J.P. Morgan Asset Management has closed its Global Maritime Investment Fund II with $480m in capital commitments from a broad range of international institutional investors, including pension plans, insurance companies, and endowment and health care entities.
The fund, which surpassed its $400 million targeted capital raise, is one of the largest dedicated shipping funds. It seeks to invest, through a closed end structure, in modern vessels operating in shipping sub-sectors that are experiencing substantial distress, with the fund suggesting in a release that values are trading “near historical lows”.
The fund has already invested $312m or 65% of total capital through the acquisition of 14 assets.
“With an estimated $4.5trn-plus in capital required to finance global transportation assets over the next 10 years, this is a large-scale and wide-ranging investment opportunity,” said Anton Pil, managing partner of J.P. Morgan Global Alternatives, “Institutional investors, seeking uncorrelated and high relative value returns, have discovered this growing, sustainable opportunity to own and lease tangible assets that form the foundation of our interdependent global economy.”

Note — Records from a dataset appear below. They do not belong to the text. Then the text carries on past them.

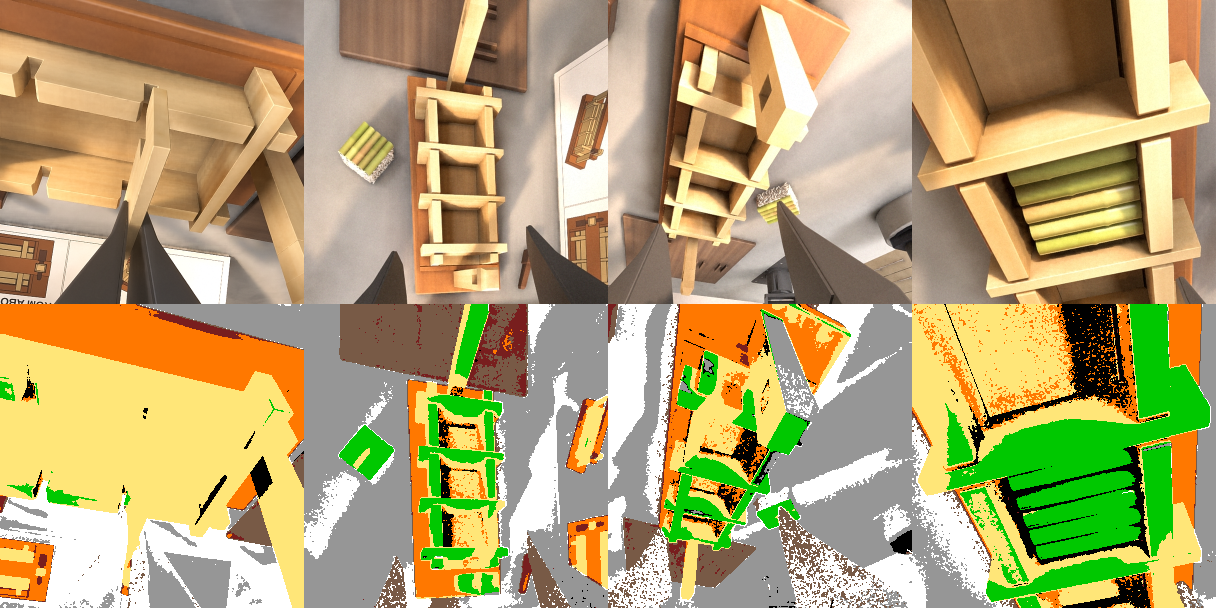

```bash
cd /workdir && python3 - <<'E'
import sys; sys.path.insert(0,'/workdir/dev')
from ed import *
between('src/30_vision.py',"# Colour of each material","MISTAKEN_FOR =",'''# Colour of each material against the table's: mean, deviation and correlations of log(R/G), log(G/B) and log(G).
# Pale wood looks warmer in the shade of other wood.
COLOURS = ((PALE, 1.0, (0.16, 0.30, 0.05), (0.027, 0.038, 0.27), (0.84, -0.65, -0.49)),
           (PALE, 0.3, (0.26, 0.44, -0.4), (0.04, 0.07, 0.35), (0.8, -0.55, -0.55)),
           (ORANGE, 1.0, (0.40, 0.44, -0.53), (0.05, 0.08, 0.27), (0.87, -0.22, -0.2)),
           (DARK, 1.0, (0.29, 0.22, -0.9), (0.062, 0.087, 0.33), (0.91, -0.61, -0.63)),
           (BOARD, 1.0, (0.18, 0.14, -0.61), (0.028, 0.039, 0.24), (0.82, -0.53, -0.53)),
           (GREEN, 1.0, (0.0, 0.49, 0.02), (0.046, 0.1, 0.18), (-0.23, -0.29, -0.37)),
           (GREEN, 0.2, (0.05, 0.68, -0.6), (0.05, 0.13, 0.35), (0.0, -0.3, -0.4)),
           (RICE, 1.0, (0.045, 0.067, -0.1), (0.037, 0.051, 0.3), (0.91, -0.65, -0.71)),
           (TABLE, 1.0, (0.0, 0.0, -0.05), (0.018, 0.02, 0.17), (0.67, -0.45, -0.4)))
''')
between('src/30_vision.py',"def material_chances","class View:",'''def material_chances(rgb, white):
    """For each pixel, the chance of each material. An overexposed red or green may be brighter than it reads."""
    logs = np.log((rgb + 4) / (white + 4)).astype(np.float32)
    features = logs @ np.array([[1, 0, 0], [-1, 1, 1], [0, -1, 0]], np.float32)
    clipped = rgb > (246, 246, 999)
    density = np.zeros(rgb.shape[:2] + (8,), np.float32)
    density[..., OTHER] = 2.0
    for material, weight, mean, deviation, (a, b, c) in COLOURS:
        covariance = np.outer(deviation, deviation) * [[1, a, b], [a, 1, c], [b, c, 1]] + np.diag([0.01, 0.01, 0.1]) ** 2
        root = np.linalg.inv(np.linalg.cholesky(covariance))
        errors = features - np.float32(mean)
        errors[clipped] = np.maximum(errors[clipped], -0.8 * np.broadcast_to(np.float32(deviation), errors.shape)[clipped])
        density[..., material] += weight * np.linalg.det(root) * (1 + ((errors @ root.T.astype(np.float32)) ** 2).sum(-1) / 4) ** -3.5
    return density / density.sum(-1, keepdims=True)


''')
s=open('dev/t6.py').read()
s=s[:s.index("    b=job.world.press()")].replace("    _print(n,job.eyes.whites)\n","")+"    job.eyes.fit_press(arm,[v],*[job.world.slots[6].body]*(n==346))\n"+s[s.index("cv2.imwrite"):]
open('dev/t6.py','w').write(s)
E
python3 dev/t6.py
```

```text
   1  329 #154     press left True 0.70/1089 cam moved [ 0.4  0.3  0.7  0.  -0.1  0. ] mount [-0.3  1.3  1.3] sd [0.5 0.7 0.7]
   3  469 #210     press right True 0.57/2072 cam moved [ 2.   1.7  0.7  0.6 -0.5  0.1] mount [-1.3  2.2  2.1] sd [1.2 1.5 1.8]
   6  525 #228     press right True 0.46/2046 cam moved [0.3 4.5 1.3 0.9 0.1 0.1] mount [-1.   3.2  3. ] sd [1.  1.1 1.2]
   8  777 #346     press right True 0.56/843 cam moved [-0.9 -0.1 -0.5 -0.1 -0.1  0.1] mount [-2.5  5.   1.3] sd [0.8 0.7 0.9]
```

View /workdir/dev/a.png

“In the shipping space, investors are capitalising on an historic opportunity to acquire quality assets at very favourable prices,” continued Andy Dacy, head of global transportation, J.P. Morgan Global Alternatives. “Our established and dedicated transportation investment team with an extensive industry network has been able to acquire vessels at distressed purchase prices, achieving opportunistic-level returns with unlevered cash-on-cash yields averaging 8%, even in what is a historically low charter rate environment.”